About Talen Talen Energy
(NASDAQ: TLN) is a leading independent power producer and energy
infrastructure company dedicated to powering the future. We own and
operate approximately 10.7 gigawatts of power infrastructure in the
United States, including 2.2 gigawatts of nuclear power and a
significant dispatchable fossil fleet. We produce and sell
electricity, capacity, and ancillary services into wholesale U.S.
power markets, with our generation fleet principally located in the
Mid-Atlantic and Montana. Our team is committed to generating power
safely and reliably, delivering the most value per megawatt
produced and driving the energy transition. Talen is also powering
the digital infrastructure revolution. We are well-positioned to
capture this significant growth opportunity, as data centers
serving artificial intelligence increasingly demand more reliable,
clean power. Talen is headquartered in Houston, Texas.
Investor Relations: Ellen Liu
Senior Director, Investor Relations
InvestorRelations@talenenergy.com
Media: Taryne Williams
Director, Corporate Communications
Taryne.Williams@talenenergy.com
Forward-Looking Statements This
communication contains forward-looking statements within the
meaning of the federal securities laws, which statements are
subject to substantial risks and uncertainties. These
forward-looking statements are intended to qualify for the safe
harbor from liability established by the Private Securities
Litigation Reform Act of 1995. All statements other than statements
of historical fact included in this communication, or incorporated
by reference into this communication, are forward-looking
statements. Throughout this communication, we have attempted to
identify forward-looking statements by using words such as
“anticipate,” “believe,” “continue,” “could,” “estimate,” “expect,”
“forecasts,” “goal,” “intend,” “may,” “plan,” “potential,”

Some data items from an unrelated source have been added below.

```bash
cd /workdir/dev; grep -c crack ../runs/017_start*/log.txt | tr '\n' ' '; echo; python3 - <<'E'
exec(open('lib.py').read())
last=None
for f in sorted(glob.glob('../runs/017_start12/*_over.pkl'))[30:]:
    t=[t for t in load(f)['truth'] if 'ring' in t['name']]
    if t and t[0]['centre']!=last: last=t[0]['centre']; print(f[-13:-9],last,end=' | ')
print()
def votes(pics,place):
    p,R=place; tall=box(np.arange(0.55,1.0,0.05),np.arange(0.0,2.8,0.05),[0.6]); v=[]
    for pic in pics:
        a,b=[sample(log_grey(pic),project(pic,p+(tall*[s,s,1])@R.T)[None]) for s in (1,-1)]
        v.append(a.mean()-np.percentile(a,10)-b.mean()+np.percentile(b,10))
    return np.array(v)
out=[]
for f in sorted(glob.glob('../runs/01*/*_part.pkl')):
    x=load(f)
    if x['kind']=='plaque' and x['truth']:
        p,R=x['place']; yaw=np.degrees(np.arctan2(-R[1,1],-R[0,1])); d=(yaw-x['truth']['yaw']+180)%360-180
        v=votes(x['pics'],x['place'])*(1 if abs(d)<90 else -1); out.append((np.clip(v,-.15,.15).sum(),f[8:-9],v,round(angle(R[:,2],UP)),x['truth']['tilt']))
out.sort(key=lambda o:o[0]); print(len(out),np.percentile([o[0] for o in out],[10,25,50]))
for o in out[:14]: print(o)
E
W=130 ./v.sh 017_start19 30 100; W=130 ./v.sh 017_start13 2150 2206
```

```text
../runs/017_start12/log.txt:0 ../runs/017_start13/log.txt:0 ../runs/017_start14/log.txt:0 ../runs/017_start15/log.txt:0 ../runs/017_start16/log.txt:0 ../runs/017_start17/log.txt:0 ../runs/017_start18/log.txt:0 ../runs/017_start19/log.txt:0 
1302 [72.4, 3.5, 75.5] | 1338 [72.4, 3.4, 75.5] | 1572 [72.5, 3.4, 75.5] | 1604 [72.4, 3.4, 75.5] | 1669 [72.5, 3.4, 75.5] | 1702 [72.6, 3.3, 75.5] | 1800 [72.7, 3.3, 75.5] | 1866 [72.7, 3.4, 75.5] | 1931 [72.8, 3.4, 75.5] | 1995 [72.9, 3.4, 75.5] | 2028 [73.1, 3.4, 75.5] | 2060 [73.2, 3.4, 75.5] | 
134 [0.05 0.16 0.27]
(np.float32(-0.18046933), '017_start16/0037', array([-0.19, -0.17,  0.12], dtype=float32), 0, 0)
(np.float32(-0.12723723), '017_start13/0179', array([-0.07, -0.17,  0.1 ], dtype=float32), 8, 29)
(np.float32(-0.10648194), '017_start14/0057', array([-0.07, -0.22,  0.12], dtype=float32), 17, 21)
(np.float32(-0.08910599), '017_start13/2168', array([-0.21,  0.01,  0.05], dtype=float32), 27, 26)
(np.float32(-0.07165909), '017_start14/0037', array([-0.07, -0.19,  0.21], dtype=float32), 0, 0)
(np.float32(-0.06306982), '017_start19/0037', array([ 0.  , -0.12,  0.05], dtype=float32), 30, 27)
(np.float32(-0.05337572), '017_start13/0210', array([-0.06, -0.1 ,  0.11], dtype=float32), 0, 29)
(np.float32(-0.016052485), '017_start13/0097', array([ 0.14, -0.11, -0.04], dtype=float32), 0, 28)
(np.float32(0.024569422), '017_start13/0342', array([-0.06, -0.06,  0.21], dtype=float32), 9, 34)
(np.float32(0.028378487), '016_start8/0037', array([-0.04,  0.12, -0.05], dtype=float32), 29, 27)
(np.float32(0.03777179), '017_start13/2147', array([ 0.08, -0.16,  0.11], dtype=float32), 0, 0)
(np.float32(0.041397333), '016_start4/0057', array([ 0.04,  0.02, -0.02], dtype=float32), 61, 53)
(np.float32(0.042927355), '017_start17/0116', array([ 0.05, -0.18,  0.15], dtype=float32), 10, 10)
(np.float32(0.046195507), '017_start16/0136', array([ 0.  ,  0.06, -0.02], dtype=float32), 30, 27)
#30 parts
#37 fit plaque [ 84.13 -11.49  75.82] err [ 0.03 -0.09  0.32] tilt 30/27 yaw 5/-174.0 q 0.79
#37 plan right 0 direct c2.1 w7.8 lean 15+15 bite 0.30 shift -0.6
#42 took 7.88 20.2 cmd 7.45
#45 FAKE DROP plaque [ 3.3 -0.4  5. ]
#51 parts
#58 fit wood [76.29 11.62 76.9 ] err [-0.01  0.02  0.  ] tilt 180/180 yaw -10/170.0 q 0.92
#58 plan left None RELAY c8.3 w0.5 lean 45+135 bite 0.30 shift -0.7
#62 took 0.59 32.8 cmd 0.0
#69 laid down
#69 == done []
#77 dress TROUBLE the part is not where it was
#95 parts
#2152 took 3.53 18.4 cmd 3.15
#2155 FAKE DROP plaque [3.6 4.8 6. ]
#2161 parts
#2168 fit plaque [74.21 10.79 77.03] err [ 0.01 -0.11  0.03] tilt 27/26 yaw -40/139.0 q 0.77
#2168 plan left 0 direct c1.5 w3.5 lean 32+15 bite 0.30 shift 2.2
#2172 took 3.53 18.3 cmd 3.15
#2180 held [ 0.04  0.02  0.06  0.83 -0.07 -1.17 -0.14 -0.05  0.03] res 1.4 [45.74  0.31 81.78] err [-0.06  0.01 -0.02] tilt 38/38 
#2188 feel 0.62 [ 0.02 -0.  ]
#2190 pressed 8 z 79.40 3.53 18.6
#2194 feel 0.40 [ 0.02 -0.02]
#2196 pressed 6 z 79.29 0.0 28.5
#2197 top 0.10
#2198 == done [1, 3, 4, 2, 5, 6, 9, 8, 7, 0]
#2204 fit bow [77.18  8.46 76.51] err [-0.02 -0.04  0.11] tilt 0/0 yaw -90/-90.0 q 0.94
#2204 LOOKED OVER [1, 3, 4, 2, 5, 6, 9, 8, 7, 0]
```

“predict,” “project,” “seek,” “should,” “will,” or other forms of
these words or similar words or expressions or the negative
thereof, although not all forward-looking statements contain these
terms. Forward-looking statements address future events and
conditions concerning, among other things, capital expenditures,
earnings, litigation, regulatory matters, hedging, liquidity and
capital resources and accounting matters. Forward-looking
statements are subject to substantial risks and uncertainties that
could cause our future business, financial condition, results of
operations or performance to differ materially from our historical
results or those expressed or implied in any forward-looking
statement contained in this communication. All of our
forward-looking statements include assumptions underlying or
relating to such statements that may cause actual results to differ
materially from expectations, and are subject to numerous factors
that present considerable risks and uncertainties.